What are BigData 4 V's?
(Multiple answers)
Correct Answer(s)
A. Volume
B. Variety
C. Value
E. Velocity
Explanation
The 4 V's of Big Data are Volume, Variety, Value, and Velocity. Volume refers to the vast amount of data being generated, Variety refers to the different types and formats of data, Value refers to the insights and value that can be derived from the data, and Velocity refers to the speed at which data is being generated and needs to be processed.
5.
Hadoop technology is based on two main elements:
(multiple answers)
Correct Answer(s)
A. HDFS - Highly distrbuited file system
D. Map/Reduce
Explanation
Hadoop technology is based on two main elements: HDFS - Highly distributed file system and Map/Reduce. HDFS is a distributed file system that allows for the storage and processing of large datasets across multiple machines. It provides high fault tolerance and scalability. Map/Reduce is a programming model that allows for the parallel processing of data across a cluster of computers.

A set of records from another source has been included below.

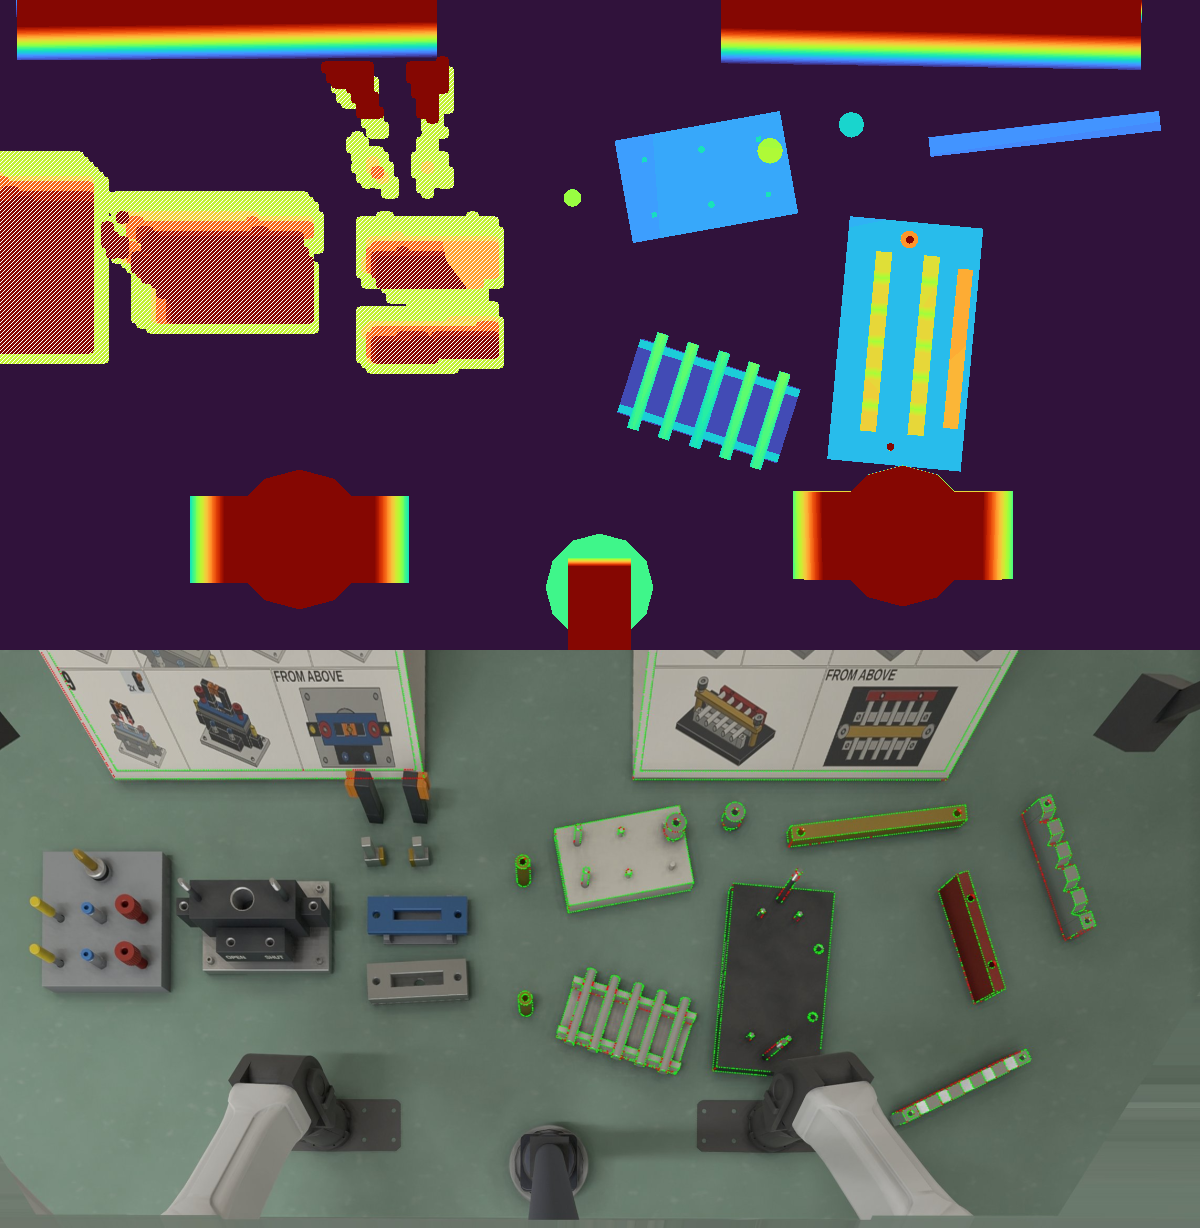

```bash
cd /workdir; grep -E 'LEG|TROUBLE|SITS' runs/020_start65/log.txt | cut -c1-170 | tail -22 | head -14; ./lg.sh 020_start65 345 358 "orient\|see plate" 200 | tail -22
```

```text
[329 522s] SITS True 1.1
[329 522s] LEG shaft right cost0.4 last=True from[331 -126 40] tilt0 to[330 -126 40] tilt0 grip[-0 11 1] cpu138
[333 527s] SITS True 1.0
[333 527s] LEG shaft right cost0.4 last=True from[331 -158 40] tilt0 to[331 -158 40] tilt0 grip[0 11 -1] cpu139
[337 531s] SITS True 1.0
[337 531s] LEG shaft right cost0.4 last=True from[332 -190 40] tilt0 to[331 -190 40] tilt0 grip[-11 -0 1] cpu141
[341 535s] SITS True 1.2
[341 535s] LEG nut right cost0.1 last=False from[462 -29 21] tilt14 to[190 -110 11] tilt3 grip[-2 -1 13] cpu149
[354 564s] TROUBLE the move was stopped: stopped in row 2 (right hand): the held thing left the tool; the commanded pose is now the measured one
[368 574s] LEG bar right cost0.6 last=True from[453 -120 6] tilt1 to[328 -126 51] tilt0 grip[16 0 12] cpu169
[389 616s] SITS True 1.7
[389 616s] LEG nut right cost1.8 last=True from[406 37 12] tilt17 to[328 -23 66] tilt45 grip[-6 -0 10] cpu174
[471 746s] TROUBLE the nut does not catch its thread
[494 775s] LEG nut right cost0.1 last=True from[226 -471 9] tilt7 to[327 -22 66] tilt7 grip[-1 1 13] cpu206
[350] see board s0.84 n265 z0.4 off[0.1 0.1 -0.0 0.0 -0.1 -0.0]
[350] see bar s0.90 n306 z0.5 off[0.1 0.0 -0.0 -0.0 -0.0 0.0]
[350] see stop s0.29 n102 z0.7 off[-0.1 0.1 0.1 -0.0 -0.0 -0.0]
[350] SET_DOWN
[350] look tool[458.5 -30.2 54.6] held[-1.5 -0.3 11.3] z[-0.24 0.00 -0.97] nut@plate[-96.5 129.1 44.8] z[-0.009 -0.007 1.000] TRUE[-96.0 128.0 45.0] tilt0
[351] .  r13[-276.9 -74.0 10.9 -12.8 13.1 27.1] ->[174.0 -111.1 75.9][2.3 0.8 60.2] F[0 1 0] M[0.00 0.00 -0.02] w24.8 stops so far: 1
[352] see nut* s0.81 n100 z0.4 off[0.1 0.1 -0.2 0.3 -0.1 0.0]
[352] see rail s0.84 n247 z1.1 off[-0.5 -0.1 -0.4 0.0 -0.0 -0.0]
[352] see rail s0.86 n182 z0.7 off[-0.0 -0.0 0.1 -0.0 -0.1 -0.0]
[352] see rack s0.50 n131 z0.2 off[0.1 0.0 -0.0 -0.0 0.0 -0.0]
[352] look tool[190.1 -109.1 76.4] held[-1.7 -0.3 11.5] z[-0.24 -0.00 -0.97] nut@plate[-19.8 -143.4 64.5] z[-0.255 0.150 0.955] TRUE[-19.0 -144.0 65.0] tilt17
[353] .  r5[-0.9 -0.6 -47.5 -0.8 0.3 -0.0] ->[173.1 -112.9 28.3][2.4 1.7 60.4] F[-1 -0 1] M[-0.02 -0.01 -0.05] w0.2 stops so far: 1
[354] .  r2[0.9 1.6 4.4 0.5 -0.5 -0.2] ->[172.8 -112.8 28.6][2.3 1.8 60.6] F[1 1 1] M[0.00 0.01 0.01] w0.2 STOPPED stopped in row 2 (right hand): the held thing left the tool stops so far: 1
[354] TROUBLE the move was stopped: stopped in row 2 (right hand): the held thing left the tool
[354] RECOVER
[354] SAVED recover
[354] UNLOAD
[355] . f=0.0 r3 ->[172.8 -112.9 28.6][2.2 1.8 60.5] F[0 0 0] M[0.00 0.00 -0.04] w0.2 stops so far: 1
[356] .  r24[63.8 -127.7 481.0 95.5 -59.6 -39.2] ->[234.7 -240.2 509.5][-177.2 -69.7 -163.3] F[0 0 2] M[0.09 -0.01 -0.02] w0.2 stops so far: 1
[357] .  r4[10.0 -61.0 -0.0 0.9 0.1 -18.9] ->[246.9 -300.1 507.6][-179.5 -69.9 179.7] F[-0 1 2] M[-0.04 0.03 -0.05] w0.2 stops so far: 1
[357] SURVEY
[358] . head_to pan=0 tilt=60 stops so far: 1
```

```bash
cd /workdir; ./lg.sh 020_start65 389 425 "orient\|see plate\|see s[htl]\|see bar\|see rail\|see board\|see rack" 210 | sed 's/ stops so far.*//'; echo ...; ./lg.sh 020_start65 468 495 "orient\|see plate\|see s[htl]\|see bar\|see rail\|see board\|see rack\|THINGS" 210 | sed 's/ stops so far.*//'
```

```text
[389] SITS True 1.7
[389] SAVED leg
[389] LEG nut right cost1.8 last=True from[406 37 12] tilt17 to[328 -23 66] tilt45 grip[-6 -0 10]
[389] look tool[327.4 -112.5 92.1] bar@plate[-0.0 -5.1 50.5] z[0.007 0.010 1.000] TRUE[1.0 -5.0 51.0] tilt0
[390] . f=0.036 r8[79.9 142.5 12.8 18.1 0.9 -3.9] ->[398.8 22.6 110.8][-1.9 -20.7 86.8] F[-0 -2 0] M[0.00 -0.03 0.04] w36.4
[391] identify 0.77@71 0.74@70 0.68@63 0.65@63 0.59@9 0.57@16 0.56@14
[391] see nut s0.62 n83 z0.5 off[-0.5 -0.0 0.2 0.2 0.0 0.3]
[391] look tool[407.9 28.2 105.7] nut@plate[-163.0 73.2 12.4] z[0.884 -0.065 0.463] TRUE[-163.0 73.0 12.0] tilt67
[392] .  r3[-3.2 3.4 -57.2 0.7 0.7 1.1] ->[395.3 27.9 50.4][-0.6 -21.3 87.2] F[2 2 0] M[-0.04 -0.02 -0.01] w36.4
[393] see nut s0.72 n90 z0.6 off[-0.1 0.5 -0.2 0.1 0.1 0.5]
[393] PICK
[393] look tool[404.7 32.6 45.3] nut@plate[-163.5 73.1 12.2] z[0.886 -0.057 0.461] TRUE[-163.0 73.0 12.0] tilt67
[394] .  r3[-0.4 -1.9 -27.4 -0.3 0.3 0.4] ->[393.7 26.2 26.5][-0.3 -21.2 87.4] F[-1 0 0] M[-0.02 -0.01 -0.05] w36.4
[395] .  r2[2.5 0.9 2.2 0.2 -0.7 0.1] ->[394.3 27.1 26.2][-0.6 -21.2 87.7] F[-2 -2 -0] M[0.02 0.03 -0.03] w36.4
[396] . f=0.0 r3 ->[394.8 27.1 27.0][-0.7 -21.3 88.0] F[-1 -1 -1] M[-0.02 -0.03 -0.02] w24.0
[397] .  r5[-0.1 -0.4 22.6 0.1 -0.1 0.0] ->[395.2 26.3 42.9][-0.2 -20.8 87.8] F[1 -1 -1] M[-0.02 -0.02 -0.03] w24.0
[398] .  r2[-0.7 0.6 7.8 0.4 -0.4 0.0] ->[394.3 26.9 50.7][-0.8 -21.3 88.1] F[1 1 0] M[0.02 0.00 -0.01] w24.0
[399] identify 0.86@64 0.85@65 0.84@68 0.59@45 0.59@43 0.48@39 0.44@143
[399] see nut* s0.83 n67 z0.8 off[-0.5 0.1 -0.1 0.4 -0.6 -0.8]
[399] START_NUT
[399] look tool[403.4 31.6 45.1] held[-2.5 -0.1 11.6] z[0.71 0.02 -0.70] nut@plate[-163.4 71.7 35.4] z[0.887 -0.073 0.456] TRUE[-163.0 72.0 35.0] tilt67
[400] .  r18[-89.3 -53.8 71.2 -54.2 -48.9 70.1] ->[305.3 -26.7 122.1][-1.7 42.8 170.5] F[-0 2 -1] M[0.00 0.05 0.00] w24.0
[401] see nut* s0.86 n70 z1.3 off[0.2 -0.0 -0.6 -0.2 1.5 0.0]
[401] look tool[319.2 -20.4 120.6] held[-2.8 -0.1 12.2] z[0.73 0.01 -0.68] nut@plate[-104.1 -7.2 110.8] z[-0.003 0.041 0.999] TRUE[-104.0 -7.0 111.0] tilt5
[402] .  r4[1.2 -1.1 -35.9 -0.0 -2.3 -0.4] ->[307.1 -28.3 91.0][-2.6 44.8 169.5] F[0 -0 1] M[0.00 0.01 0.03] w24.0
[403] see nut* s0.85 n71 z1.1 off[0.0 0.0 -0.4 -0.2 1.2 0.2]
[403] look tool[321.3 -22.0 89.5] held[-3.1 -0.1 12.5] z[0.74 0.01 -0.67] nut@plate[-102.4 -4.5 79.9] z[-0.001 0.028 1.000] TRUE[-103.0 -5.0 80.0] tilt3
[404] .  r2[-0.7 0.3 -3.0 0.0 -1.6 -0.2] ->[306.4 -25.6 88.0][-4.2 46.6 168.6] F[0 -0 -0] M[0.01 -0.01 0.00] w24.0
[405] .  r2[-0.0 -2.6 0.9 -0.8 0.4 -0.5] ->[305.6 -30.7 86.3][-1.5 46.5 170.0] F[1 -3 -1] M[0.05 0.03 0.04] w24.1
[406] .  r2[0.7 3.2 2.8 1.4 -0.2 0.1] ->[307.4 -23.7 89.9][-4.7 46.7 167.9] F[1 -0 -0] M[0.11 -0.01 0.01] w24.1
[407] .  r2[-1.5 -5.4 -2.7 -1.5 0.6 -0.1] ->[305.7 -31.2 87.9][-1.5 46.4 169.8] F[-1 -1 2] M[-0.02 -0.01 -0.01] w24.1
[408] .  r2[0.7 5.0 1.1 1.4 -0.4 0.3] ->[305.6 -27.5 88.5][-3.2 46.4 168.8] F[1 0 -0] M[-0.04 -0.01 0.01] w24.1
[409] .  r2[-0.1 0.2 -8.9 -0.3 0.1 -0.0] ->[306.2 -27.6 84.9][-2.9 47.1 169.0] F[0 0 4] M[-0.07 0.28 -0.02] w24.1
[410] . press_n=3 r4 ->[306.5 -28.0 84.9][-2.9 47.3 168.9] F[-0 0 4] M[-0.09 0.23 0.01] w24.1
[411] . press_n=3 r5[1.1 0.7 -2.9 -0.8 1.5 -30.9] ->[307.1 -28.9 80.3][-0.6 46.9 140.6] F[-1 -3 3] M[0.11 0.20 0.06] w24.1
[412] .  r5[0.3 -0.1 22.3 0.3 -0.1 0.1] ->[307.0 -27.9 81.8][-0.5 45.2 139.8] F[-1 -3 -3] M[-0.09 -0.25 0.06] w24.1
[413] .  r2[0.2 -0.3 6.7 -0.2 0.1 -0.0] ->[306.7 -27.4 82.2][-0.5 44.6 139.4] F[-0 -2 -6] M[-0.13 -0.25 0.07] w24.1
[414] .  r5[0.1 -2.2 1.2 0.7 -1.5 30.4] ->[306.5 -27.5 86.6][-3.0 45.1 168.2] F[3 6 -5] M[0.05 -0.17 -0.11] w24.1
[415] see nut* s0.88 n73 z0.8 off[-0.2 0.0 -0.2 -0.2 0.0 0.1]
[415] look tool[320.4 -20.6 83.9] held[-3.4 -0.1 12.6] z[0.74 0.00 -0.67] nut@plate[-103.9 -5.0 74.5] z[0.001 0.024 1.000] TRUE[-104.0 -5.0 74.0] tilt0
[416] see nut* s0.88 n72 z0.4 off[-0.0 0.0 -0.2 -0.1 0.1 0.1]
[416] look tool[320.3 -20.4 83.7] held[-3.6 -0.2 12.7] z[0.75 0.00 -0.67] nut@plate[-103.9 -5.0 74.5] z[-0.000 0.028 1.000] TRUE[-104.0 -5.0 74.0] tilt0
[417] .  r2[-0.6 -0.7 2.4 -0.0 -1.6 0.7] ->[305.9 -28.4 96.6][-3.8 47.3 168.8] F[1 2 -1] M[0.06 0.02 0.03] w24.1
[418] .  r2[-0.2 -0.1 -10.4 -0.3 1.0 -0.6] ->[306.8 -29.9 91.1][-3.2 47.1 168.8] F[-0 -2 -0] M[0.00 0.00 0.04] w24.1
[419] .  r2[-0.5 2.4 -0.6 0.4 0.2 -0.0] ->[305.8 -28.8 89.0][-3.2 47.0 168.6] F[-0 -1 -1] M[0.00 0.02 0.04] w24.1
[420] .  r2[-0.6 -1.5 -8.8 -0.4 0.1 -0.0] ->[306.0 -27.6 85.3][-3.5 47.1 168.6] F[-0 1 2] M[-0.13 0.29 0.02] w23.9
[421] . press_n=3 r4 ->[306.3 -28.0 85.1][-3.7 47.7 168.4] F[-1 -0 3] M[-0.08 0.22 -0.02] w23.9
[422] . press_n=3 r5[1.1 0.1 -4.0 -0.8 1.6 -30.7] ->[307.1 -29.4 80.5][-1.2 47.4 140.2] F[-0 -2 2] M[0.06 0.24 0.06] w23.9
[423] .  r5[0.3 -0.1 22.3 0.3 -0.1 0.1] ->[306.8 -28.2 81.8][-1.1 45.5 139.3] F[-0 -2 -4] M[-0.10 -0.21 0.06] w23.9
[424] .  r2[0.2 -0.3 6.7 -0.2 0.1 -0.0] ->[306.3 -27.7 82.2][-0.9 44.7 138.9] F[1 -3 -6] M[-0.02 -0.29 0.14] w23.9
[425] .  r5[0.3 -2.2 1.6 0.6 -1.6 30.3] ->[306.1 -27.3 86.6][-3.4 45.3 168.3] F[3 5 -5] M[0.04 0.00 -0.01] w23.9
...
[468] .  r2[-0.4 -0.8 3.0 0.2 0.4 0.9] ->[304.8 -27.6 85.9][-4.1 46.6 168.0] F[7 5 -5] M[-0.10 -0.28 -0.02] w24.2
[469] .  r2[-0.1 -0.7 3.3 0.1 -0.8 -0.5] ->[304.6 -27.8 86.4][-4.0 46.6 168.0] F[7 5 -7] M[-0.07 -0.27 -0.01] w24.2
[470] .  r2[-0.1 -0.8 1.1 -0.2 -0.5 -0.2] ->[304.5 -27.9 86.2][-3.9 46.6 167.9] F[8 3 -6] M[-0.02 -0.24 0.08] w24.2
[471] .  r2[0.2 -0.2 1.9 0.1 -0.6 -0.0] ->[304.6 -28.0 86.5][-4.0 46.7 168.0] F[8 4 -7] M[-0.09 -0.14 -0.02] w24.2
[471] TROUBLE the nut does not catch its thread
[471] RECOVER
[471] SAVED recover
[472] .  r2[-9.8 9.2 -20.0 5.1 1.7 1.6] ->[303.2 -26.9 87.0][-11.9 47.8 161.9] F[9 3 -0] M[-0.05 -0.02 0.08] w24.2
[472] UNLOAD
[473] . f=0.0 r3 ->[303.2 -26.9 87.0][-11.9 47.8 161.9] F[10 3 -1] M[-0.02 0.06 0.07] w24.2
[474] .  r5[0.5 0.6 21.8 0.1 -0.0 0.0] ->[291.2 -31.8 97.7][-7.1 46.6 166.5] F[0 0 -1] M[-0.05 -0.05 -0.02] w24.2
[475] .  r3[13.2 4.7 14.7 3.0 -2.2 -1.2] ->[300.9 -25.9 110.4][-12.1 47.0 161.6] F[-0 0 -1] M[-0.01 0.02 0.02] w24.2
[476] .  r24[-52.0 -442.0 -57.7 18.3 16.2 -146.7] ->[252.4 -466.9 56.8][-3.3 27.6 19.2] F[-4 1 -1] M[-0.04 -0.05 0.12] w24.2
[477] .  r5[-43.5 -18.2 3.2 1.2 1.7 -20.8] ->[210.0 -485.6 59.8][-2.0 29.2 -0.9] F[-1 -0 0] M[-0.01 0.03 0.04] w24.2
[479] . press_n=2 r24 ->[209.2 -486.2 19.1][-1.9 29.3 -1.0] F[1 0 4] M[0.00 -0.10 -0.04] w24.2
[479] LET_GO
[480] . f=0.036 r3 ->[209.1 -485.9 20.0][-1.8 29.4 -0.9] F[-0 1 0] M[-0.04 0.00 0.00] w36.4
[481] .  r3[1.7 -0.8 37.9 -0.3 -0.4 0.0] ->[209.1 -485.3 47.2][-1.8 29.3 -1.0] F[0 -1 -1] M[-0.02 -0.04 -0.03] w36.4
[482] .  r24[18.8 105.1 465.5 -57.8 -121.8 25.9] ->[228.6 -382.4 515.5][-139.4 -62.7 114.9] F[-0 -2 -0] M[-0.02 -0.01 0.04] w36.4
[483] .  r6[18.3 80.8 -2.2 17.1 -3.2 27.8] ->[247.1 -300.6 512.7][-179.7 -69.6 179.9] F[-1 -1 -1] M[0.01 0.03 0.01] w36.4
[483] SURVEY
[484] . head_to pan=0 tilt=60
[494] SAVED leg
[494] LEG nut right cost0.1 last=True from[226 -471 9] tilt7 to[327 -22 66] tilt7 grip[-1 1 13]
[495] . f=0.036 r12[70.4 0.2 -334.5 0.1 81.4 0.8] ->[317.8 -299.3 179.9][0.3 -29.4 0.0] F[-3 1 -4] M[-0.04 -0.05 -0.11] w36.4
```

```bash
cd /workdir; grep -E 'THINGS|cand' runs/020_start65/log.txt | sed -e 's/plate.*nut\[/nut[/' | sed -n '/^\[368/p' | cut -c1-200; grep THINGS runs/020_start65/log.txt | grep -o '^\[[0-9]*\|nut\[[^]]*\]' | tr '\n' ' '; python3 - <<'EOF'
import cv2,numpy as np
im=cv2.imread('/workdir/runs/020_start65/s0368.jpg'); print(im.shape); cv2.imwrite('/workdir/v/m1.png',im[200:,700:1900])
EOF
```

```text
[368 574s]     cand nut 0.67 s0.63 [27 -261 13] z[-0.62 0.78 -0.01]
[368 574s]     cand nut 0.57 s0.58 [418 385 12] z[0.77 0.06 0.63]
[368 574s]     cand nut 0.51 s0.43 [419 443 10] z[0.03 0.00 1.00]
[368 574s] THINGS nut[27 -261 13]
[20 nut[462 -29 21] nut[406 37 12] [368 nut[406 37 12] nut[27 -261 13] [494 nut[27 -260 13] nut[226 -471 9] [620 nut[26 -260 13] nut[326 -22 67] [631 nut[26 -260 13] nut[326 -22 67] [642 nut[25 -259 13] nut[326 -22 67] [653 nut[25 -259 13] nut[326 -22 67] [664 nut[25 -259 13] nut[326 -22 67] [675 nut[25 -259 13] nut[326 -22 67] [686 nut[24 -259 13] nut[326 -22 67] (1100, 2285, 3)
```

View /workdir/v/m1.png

It divides the input data into smaller chunks and processes them in parallel, greatly improving the performance of data processing tasks. Together, HDFS and Map/Reduce form the core components of the Hadoop ecosystem, enabling the efficient storage and processing of big data.
6.
Hadoop can be used for:
(Multiple answers)
Correct Answer(s)
A. Data storage
B. Data processing by MapReduce
C. Data replication
E. Data mining and exploration
Explanation
Hadoop can be used for data storage, as it is designed to handle large volumes of data and distribute it across a cluster of computers. It can also process data using the MapReduce framework, which allows for parallel processing and efficient analysis of large datasets. Hadoop supports data replication, which ensures data availability and fault tolerance. Additionally, Hadoop can be used for data mining and exploration, as it provides tools and libraries for analyzing and extracting insights from large datasets.
7.
How NICE is using BigData
Correct Answer
B. NICE is using BigData technology to offer new solutions
Explanation
NICE is utilizing BigData technology to provide innovative solutions. This suggests that NICE is actively involved in the field of BigData and is using it to develop and offer new products or services to its customers.
8.
What is Ocean?
Correct Answer
B. Project name for NICE BigData analytics platform
Explanation
The correct answer is "Project name for NICE BigData analytics platform". This suggests that "Ocean" is a project name specifically associated with the NICE BigData analytics platform. It is not referring to any other technology or platform such as IBM's BigData technology, Hadoop, or Social BigData technology.
9.
The main reason for NICE strategic partnership with IBM is
Correct Answer
D. All of the above
Explanation
The main reason for NICE strategic partnership with IBM is that IBM has a comprehensive strategy for Big Data, offers BigInsights which is their Hadoop distribution, and has a strong reputation with IT organizations. These factors make IBM a suitable partner for NICE in terms of their Big Data needs and the credibility of their technology solutions.
10.
The benefits of Hadoop over Relational DB are:
(multiple answers)
Correct Answer(s)
B. It is cost effective
C. It can grow linearly
D. It is good for structured and unstructured data
Explanation
Hadoop offers several benefits over Relational DB. Firstly, it is cost-effective as it can be deployed on commodity hardware, eliminating the need for expensive specialized hardware. Secondly, it can grow linearly by adding more nodes to the cluster, allowing for scalability and handling large amounts of data. Lastly, Hadoop is suitable for both structured and unstructured data, making it versatile and capable of handling a wide range of data types.